Susan Mizner, the Mayor's Office on Disability's Director, said Schoepp's process isn't any different than the process some twenty other pot clubs have successfully navigated. MOD isn't doing anything other than requiring pot clubs to adhere to the letter of the law, Mizner said, and the process to ensure that compliance is both "fair and reasonable."

"We feel it's enormously important that a service that's supposed to help people with disabilities is accessible to people with disabilities," she said. "We don't require anything beyond what the law requires."

As of now, Schoepp and Atkinson have appealed the MOD's latest decision, the seven-foot tunnel/entryway. If the MOD relents, the would-be dispensary operators will be able to move forward with a more reasonable design; if not, a tunnel they will build. And meanwhile, Schoepp pays rent on 2139 Taraval.

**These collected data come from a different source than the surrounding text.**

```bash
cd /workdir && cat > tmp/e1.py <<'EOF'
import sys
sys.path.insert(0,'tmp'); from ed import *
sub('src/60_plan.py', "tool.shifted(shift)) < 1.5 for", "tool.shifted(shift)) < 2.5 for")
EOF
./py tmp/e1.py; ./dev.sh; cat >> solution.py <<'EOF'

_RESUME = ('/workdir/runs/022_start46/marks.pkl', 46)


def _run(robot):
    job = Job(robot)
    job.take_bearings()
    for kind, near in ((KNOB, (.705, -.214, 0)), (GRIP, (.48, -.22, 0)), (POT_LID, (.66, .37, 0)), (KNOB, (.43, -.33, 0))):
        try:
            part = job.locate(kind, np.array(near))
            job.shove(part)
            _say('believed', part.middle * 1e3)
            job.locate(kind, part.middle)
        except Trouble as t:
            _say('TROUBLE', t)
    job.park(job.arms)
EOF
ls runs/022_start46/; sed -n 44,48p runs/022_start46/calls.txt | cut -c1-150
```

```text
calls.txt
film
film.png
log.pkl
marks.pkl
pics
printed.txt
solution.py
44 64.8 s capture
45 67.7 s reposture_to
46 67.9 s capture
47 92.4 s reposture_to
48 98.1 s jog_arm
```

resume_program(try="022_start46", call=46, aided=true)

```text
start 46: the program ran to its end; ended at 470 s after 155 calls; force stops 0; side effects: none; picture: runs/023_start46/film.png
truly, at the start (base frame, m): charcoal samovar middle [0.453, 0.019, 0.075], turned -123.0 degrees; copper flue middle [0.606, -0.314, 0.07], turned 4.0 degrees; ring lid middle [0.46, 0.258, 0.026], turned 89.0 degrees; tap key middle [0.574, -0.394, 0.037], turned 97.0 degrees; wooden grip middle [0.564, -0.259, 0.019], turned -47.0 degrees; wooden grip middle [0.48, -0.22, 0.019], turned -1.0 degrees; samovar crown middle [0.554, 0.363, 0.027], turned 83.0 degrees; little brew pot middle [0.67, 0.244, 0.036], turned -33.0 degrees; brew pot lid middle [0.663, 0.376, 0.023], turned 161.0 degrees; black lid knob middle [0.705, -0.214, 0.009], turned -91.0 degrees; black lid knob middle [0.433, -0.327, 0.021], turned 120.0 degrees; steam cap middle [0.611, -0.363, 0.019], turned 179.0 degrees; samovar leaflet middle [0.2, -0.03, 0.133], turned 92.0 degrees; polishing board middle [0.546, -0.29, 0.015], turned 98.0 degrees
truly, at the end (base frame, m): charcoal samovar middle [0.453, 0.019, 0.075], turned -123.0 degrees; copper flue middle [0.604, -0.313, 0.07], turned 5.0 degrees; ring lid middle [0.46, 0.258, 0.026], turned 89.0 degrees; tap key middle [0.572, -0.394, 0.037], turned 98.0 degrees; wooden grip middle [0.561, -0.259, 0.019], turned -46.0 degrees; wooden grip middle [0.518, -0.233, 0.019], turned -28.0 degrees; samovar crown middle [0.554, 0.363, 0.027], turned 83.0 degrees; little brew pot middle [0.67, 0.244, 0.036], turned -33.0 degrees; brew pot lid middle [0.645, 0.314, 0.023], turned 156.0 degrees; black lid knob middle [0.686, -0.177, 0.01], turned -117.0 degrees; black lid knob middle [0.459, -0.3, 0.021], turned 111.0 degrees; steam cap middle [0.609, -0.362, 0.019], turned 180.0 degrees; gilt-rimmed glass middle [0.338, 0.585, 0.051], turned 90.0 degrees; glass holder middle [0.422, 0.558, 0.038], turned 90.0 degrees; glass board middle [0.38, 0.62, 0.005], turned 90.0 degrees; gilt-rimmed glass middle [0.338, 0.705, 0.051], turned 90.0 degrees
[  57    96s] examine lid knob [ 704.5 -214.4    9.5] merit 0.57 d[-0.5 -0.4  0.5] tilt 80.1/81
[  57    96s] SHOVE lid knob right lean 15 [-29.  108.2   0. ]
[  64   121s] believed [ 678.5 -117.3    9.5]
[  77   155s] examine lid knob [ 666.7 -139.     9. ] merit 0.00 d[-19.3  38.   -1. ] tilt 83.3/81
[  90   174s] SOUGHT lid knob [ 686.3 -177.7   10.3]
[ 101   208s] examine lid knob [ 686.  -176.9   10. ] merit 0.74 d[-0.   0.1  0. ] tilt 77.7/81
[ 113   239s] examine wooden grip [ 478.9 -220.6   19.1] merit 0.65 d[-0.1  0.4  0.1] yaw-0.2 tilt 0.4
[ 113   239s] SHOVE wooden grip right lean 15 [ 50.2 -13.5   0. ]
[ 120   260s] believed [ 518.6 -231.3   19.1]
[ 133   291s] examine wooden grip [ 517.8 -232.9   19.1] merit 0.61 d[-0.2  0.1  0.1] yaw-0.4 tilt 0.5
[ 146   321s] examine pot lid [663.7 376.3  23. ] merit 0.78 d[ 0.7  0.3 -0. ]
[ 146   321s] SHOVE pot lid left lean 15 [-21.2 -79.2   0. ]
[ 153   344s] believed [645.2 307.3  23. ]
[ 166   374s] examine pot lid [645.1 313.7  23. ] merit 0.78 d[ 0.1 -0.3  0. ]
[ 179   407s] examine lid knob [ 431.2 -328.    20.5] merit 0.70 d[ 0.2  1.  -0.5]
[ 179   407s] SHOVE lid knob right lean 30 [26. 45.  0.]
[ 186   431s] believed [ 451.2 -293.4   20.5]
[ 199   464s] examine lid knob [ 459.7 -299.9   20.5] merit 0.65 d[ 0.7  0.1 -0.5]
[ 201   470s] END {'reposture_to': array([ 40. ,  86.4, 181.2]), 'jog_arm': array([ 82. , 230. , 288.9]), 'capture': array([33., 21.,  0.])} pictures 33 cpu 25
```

It doesn't sound fair, and it doesn't seem to jibe with the notion of "equal and safe access" to medical marijuana, codified by the voters in Proposition 215. But it is what it is, Atkinson said, waxing philosophical.

"[The MOD] won't bend the law just because someone is in a wheelchair themselves," Atkinson observed. "Though it is ironic.

"And it is very onerous to get approval for [cannabis dispensaries]," he adds. "It doesn't seem to be fair to the people who are trying to get a business going."

*This story has been edited to include comments from Susan Mizner.